Nikitha Balaji paused medical school to lead the country’s largest medical student organization. Now they’re back at CWRU.
After a year carrying medical students’ concerns from Capitol Hill to state legislatures, the rising third-year returns to Cleveland to begin the clinical training they put on pause
On Capitol Hill last fall, Nikitha Balaji kept asking the same question. In meeting after meeting with Senate staffers—about cuts to healthcare, caps on graduate student loans, the spread of private equity in medicine—they closed each conversation the same way: Do you hear from medical students often?
The answer, again and again, was no.
“Being able to represent that voice at the federal level is really a privilege,” said Balaji, a student at Case Western Reserve University School of Medicine.
For the past year, Balaji served as national president of the American Medical Student Association (AMSA), the oldest and largest student-run organization for medical students in the country.
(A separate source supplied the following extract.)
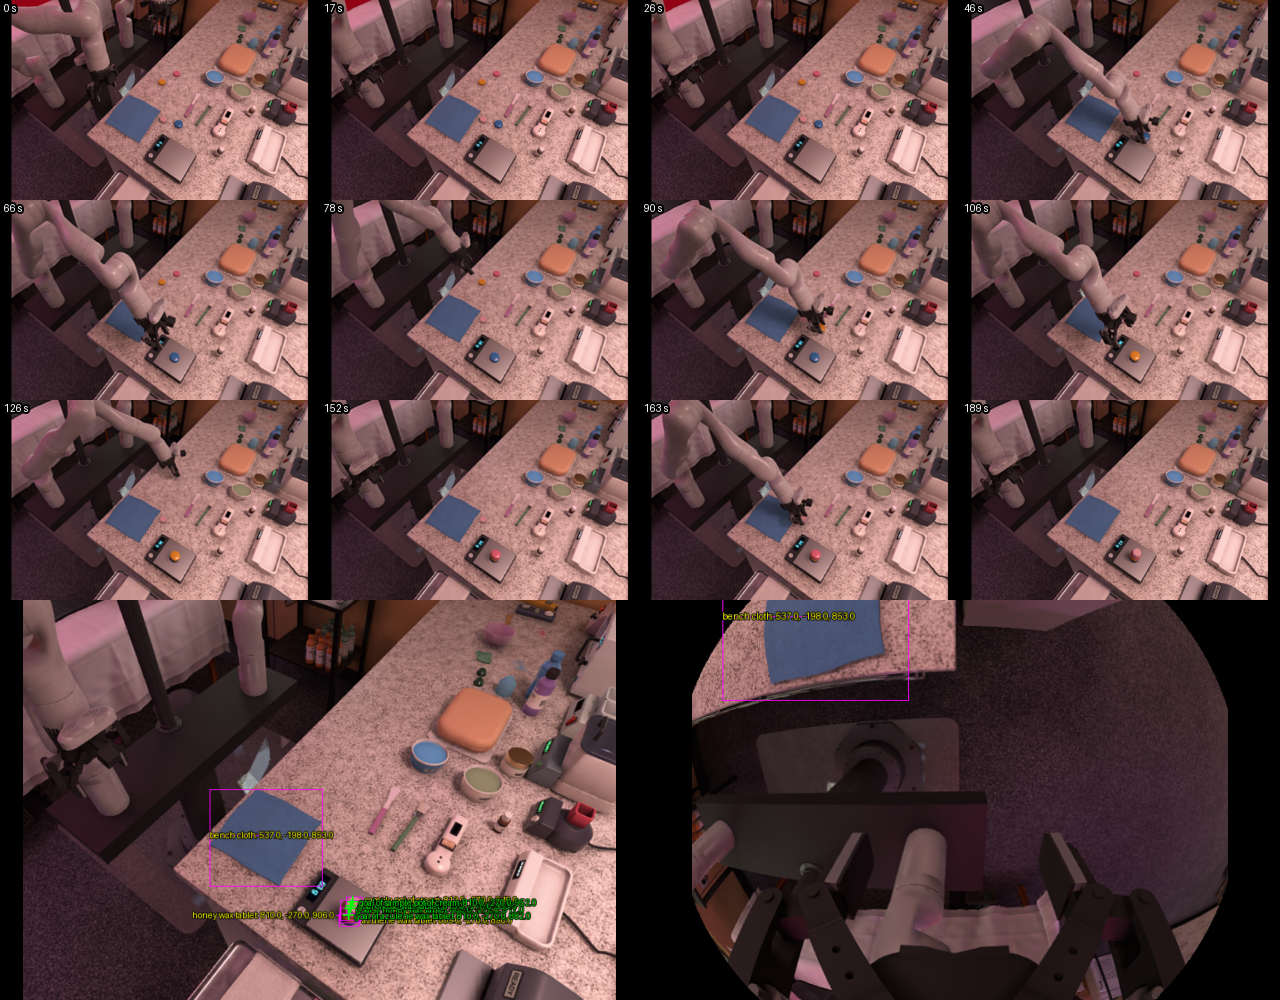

The presidency is more than a series of advocacy visits; it is a yearlong, full-time leadership role that typically requires a leave from school.
Balaji took on the role between their second and third years at the School of Medicine, spending the year chairing AMSA’s board, setting advocacy priorities and carrying a medical student’s perspective into rooms where it was rarely heard.
Their term ended May 1. This month, Balaji returns to Cleveland to begin their third year in medical school, trading a national platform for rotations—neurology first, then psychiatry—that mark the shift into hands-on patient care.
Where advocacy took shape
The path to the presidency was no accident. Balaji traces it to a gap year before medical school, around 2021, when the first wave of bills banning gender-affirming care was moving rapidly through state legislatures. As a trans pre-medical student, Balaji felt compelled to act but unsure what power they had.
The turning point came through an AMSA program—the Advocacy in Medicine Scholars Program—that Balaji calls a “light bulb moment.” They learned to write testimony and submitted it to state legislatures, making the case that gender-affirming care is evidence-based, safe and endorsed by major medical organizations.
“That was a really pivotal moment for me in coming into myself as a future physician advocate,” they said.
A year leading a national organization deepened that conviction. Balaji came away certain
that advocacy is not separate from medicine but part of it.
“It’s an inextricable part of the work of a physician to do no harm,” they said. “It’s not only to do no harm within the walls of a hospital or a clinic, but to look out into the world and see the systems that impact our patients—and know we’re responsible for that, too.”
Only a fraction of a person’s health, Balaji notes, is shaped inside the exam room; the rest is determined by the systems around it. Physicians, they argue, are a distinct voice in policy debates—not lobbyists for hospitals or insurers, but advocates for the patients they serve.
A pathway for bent arrows
Much of Nikitha’s grounding in a physician’s public role came while at Case Western Reserve through the School of Medicine’s Advocacy and Public Health Pathway, which Balaji began their first year.
The pathway is one of nine elective tracks that help students build a professional identity alongside the standard curriculum. This one is designed to help students see themselves as physician advocates, said Vanessa Maier, MD, an assistant professor who co-directs it.
“As physicians, we have a professional responsibility to be advocates for our patients, but also for our health care system,” Maier said. Her founding principle: “Advocacy is a team-based sport.”
Students learn collaboration, communication and negotiation, work alongside law students to understand the rules that govern medicine, and complete a field experience with an advocacy organization matched to their interests.
Maier, who interviewed Balaji for the pathway and met with them throughout their first two years, sees the year at AMSA as what the program hopes to make possible. Case Western Reserve has a tradition of welcoming students like Balaji who have nonlinear paths—“bent arrows,” she calls them—and supporting them when training takes an unconventional turn.
“We think it’s amazing what Nikitha has done,” said Maier, who added that third- and fourth-year students help teach the pathway’s workshops. “Students go on to learn amazing things, and then they come back and teach the rest of us.”
The clinical year ahead
This summer, Balaji returns to Cleveland with advocacy no longer separate from the medicine they came here to learn. They will stay on AMSA’s board as immediate past president and expect that work to remain part of their career—eventually, they hope, the way it is for the physicians they admire who fold it into decades of clinical practice. They are weighing a specialty, with an early interest in OB-GYN.
But first, the part Balaji says they have missed most: the patient.
“You have the time to sit by a patient’s side and hear their story, be there for them, go the extra mile,” they said. “I’m really excited for that.”